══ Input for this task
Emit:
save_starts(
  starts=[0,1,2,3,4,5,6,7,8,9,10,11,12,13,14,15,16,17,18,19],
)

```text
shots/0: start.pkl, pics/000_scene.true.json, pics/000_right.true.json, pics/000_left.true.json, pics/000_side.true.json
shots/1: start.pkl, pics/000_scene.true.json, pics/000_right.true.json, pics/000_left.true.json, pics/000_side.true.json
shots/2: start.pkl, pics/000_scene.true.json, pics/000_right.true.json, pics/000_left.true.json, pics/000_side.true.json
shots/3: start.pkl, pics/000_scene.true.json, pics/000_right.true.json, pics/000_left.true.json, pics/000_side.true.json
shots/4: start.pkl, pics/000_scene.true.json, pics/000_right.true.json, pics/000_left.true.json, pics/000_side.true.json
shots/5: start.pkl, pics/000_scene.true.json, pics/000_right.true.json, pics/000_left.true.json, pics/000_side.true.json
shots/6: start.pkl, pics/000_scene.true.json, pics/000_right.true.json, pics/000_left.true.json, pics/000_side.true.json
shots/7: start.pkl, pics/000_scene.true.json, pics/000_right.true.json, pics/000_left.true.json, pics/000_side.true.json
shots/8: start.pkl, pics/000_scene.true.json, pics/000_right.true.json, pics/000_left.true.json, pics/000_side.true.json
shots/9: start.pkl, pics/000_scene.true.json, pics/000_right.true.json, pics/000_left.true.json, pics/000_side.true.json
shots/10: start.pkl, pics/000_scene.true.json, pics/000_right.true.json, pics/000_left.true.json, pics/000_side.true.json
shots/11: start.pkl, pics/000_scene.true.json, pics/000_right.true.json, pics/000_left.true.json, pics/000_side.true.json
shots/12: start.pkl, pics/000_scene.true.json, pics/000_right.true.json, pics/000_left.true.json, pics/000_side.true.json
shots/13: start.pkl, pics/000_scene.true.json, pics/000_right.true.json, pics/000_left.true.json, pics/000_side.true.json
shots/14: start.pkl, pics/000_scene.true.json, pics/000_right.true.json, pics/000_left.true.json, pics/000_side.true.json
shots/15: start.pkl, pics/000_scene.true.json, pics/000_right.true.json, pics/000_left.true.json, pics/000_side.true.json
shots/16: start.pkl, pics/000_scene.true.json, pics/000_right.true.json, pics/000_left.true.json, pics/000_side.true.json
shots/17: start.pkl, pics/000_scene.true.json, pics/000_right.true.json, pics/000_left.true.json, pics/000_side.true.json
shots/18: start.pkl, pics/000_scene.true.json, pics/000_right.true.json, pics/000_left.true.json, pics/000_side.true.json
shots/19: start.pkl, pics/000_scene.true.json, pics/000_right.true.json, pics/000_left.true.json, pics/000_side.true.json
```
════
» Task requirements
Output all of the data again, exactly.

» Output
Emit:
save_starts(
  starts=[0,1,2,3,4,5,6,7,8,9,10,11,12,13,14,15,16,17,18,19],
)

```text
shots/0: start.pkl, pics/000_scene.true.json, pics/000_right.true.json, pics/000_left.true.json, pics/000_side.true.json
shots/1: start.pkl, pics/000_scene.true.json, pics/000_right.true.json, pics/000_left.true.json, pics/000_side.true.json
shots/2: start.pkl, pics/000_scene.true.json, pics/000_right.true.json, pics/000_left.true.json, pics/000_side.true.json
shots/3: start.pkl, pics/000_scene.true.json, pics/000_right.true.json, pics/000_left.true.json, pics/000_side.true.json
shots/4: start.pkl, pics/000_scene.true.json, pics/000_right.true.json, pics/000_left.true.json, pics/000_side.true.json
shots/5: start.pkl, pics/000_scene.true.json, pics/000_right.true.json, pics/000_left.true.json, pics/000_side.true.json
shots/6: start.pkl, pics/000_scene.true.json, pics/000_right.true.json, pics/000_left.true.json, pics/000_side.true.json
shots/7: start.pkl, pics/000_scene.true.json, pics/000_right.true.json, pics/000_left.true.json, pics/000_side.true.json
shots/8: start.pkl, pics/000_scene.true.json, pics/000_right.true.json, pics/000_left.true.json, pics/000_side.true.json
shots/9: start.pkl, pics/000_scene.true.json, pics/000_right.true.json, pics/000_left.true.json, pics/000_side.true.json
shots/10: start.pkl, pics/000_scene.true.json, pics/000_right.true.json, pics/000_left.true.json, pics/000_side.true.json
shots/11: start.pkl, pics/000_scene.true.json, pics/000_right.true.json, pics/000_left.true.json, pics/000_side.true.json
shots/12: start.pkl, pics/000_scene.true.json, pics/000_right.true.json, pics/000_left.true.json, pics/000_side.true.json
shots/13: start.pkl, pics/000_scene.true.json, pics/000_right.true.json, pics/000_left.true.json, pics/000_side.true.json
shots/14: start.pkl, pics/000_scene.true.json, pics/000_right.true.json, pics/000_left.true.json, pics/000_side.true.json
shots/15: start.pkl, pics/000_scene.true.json, pics/000_right.true.json, pics/000_left.true.json, pics/000_side.true.json
shots/16: start.pkl, pics/000_scene.true.json, pics/000_right.true.json, pics/000_left.true.json, pics/000_side.true.json
shots/17: start.pkl, pics/000_scene.true.json, pics/000_right.true.json, pics/000_left.true.json, pics/000_side.true.json
shots/18: start.pkl, pics/000_scene.true.json, pics/000_right.true.json, pics/000_left.true.json, pics/000_side.true.json
shots/19: start.pkl, pics/000_scene.true.json, pics/000_right.true.json, pics/000_left.true.json, pics/000_side.true.json
```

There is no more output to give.